Иногда Розалия Соломоновна украдкой переводила взгляд с темнеющего неба на сына, и тогда Левку охватывал странный и непонятный страх. Казалось, недалек тот день, когда мама больше не поднимется с тележного колеса, застынет на нем в своей отрешенно-задумчивой позе, с ног до головы обрастет бурьяном, и только любознательный ишак Бахыта по весне забредет сюда и, оглашая окрестности своим самозабвенным криком, примется пощипывать первые завитушки зелени.
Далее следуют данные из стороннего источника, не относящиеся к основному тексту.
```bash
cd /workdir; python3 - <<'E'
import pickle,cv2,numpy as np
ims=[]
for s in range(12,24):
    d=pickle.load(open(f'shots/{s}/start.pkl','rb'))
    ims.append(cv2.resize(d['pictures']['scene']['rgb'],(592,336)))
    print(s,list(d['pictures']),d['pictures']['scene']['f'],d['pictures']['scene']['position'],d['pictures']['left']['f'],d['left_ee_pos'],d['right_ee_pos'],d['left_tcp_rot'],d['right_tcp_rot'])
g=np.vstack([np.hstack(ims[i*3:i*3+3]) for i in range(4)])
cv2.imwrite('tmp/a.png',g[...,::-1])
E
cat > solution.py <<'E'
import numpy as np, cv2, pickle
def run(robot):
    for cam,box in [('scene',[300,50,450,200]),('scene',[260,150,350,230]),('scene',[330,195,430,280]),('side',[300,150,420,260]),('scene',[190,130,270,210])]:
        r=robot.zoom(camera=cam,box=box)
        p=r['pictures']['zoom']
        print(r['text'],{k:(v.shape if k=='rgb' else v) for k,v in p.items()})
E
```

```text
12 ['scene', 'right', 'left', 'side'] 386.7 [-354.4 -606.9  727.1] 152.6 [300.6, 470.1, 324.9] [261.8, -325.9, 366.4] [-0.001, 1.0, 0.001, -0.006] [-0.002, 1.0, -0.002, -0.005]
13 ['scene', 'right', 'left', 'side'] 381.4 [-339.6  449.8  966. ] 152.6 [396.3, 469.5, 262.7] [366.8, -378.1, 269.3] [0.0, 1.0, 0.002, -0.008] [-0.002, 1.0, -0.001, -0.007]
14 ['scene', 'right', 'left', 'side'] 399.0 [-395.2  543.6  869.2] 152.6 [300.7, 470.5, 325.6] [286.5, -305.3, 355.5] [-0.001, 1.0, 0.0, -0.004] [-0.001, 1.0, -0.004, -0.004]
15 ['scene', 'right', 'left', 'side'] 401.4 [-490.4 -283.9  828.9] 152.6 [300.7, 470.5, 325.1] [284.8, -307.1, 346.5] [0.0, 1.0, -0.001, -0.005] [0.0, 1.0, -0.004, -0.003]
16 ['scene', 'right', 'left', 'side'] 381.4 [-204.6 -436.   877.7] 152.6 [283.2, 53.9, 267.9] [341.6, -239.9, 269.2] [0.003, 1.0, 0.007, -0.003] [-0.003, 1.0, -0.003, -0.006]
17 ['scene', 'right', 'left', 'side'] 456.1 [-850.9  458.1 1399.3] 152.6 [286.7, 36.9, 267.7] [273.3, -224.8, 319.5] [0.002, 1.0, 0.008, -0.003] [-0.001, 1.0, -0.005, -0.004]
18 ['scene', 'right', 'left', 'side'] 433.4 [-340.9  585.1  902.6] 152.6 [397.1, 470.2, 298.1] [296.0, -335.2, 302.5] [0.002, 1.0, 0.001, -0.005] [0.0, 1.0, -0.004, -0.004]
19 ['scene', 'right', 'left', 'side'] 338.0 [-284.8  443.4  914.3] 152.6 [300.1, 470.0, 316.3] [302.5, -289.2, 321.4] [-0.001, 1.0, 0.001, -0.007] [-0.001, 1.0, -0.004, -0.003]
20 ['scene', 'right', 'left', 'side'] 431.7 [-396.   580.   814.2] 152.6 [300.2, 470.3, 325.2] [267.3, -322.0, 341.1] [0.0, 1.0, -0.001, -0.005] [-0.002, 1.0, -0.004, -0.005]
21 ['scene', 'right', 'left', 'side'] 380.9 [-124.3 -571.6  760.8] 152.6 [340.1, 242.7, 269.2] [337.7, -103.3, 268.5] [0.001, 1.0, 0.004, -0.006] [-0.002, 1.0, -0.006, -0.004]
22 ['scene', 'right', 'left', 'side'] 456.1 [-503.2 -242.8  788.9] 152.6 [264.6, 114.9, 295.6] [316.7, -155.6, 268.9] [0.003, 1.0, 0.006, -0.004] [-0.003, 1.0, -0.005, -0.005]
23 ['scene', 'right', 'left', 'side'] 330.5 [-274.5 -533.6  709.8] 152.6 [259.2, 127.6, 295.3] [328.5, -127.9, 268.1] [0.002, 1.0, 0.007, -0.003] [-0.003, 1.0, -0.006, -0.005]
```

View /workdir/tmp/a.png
– Лева, я хочу тебе кое-что сказать, - устроившись на облюбованном колесе, как-то начала Розалия Соломоновна.
– Если со мной что-нибудь вдруг случится…
– Глупости!
– перебил он ее криком.
– Ничего с тобой не случится. Все, что могло, уже случилось.
Ему не хотелось слушать про смерть. Он и мысли не допускал, что с мамой может произойти что-то непоправимое, и он останется один среди этих чужих людей, как бы только вчера перекочевавших в эти степи из тьмы веков; бесследно затеряется в этом зачуханом кишлаке, провяленном бедностью и невежеством, где и кладбища-то приличного нет - хоронят вместе со скотиной где попало. Чем больше Левка думал о своем возможном сиротстве, тем яростнее его мысль сопротивлялась такому исходу, цепляясь за иную - лучшую жизнь.
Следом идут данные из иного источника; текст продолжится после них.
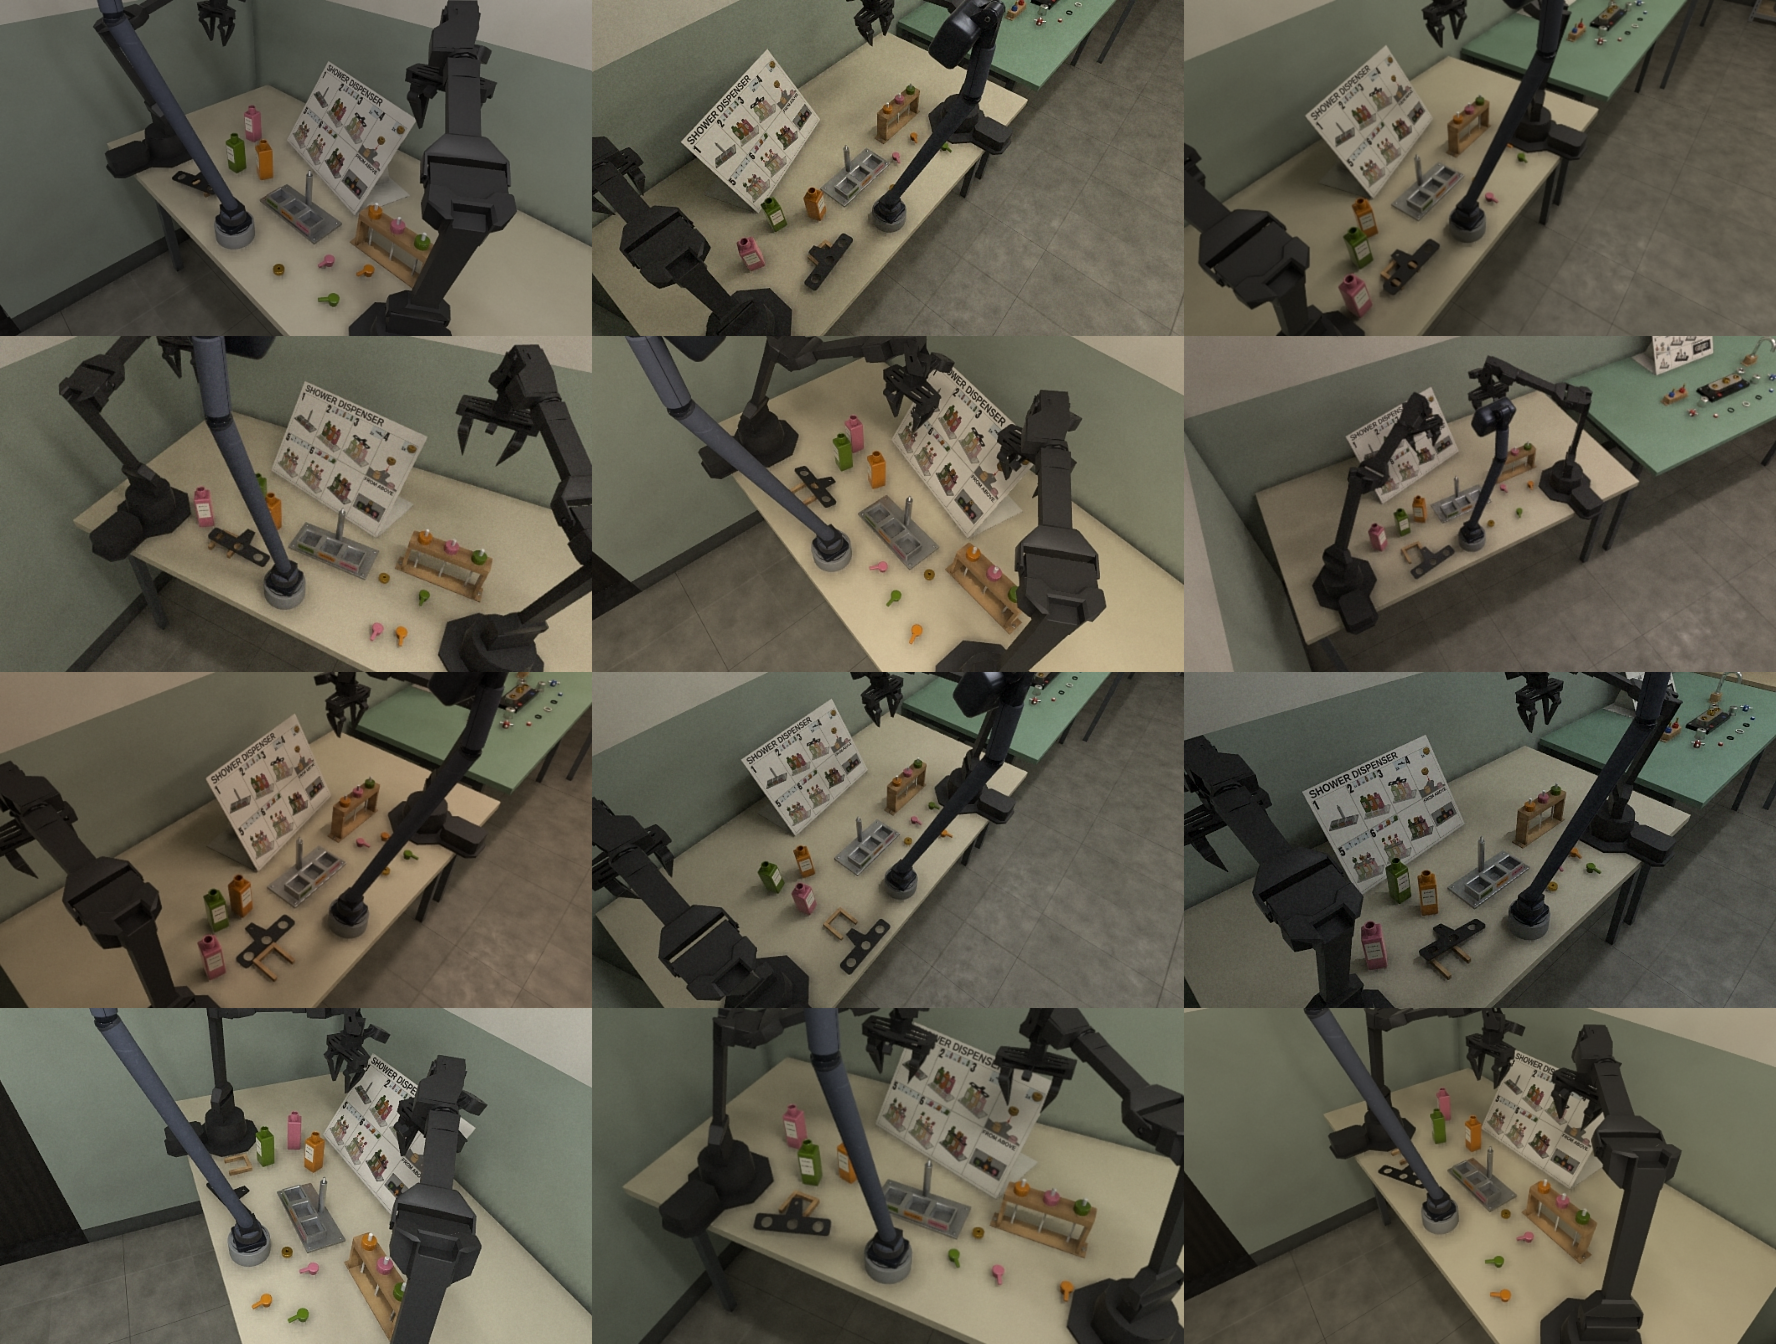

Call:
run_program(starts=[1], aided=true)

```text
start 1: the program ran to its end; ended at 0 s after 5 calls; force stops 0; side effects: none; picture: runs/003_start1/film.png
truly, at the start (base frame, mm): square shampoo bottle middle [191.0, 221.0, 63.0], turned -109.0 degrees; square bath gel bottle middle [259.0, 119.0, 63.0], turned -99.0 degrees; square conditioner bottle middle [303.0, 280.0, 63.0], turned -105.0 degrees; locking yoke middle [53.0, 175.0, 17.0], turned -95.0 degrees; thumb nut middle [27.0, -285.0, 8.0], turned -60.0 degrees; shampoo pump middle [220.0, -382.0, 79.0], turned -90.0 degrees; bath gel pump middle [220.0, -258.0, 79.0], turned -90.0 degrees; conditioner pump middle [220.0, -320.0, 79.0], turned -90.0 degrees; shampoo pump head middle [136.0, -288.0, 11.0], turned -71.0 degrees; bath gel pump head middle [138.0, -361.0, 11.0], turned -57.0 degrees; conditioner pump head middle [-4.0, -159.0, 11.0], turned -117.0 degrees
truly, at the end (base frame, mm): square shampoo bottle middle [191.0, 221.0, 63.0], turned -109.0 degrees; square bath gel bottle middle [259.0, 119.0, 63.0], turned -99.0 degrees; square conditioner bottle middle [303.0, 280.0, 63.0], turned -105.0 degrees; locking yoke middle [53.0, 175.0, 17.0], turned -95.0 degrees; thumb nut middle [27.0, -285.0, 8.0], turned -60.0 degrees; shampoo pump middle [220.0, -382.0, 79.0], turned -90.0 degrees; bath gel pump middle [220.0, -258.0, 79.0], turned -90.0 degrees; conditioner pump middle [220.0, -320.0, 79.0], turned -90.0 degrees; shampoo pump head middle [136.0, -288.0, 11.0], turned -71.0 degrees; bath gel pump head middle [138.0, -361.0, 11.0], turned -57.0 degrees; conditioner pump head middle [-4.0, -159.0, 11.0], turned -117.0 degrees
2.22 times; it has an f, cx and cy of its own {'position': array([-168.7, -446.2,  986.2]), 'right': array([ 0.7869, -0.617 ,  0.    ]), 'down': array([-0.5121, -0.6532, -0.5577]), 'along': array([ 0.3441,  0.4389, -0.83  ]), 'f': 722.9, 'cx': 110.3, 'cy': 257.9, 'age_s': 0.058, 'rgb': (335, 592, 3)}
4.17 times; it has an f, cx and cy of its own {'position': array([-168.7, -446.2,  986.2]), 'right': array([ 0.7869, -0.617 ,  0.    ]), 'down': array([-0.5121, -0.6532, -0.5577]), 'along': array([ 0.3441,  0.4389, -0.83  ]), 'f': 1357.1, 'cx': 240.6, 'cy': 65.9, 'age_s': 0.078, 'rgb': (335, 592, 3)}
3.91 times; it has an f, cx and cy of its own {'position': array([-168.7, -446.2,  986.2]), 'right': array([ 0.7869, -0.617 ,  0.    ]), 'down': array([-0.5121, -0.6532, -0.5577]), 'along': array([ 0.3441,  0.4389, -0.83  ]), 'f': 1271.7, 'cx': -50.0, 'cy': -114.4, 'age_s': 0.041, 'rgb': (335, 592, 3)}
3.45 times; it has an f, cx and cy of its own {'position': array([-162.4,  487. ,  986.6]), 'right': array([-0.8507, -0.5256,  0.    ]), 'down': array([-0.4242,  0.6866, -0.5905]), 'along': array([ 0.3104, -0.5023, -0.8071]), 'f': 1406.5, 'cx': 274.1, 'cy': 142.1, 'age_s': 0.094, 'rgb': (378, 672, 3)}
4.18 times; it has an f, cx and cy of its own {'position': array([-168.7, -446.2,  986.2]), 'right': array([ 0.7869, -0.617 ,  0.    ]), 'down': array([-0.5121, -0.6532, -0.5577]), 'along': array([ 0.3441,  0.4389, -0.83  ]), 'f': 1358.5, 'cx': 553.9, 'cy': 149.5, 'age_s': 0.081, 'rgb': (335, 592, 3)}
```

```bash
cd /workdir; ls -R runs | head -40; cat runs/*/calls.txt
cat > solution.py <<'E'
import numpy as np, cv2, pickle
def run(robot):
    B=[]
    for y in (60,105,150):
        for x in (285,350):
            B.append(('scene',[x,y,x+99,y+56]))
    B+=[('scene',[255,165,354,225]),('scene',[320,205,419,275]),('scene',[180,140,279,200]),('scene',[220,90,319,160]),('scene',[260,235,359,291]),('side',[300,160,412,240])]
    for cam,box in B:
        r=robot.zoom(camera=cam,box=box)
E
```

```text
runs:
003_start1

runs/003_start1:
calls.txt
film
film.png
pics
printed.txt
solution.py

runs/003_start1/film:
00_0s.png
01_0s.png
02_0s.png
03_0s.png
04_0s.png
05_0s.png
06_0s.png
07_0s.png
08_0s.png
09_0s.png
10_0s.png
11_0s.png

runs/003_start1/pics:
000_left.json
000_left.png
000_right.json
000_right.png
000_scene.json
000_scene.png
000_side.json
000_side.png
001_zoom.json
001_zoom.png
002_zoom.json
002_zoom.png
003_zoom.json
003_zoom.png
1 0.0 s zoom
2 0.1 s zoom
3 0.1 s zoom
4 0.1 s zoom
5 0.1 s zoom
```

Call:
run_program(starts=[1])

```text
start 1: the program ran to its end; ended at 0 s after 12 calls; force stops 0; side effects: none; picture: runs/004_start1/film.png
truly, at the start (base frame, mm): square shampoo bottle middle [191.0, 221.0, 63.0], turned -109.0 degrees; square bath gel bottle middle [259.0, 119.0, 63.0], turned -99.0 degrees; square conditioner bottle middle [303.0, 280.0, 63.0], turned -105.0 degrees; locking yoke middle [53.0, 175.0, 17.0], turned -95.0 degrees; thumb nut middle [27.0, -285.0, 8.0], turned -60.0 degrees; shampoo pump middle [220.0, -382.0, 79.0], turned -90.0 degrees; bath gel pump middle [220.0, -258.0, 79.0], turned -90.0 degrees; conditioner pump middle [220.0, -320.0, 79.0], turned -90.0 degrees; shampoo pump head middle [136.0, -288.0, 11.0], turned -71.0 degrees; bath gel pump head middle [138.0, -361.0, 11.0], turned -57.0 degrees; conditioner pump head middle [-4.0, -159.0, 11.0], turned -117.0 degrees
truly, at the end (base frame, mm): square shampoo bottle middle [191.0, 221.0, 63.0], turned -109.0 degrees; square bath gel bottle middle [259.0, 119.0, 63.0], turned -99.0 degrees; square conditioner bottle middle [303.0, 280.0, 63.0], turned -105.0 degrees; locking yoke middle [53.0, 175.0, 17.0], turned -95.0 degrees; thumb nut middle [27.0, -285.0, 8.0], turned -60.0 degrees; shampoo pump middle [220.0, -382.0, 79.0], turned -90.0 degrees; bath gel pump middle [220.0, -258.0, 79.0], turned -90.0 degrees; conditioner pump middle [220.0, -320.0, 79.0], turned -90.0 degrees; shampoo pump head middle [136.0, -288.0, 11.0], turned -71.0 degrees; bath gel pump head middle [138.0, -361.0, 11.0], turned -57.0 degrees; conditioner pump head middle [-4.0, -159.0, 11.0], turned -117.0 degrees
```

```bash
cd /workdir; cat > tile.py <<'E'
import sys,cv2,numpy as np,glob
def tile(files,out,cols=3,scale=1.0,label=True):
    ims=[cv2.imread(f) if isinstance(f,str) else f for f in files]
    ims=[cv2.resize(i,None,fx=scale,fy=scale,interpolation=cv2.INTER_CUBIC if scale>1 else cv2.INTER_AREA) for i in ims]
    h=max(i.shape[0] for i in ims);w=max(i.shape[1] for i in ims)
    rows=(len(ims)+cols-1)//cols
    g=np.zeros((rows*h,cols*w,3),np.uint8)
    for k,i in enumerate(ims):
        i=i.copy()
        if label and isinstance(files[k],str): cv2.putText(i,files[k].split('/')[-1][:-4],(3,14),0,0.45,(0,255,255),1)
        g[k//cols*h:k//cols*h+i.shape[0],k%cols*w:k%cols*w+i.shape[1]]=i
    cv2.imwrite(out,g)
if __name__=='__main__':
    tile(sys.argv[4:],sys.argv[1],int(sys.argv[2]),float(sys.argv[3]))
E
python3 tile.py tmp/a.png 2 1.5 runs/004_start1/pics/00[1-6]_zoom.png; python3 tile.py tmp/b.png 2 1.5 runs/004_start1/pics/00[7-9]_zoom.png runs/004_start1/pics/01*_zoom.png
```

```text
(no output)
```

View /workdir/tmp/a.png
– Ведь всякое, Лева, с нами может произойти. Когда-то и я думала, что мамы не умирают… Все, мол, уходят, а мамы - бессмертны. И когда твоя бабушка умерла, и я в проливной дождь шла за ее гробом, то не верила, что там, под этой крышкой, заколоченной гвоздями, - она… самый дорогой и близкий мне на свете человек. И когда ее опускали в могилу, тоже не верила. Так уж, Лев, устроен этот мир: та, что косит, сильнее той, что плодоносит. Любовь еще ни разу не выигрывала у смерти.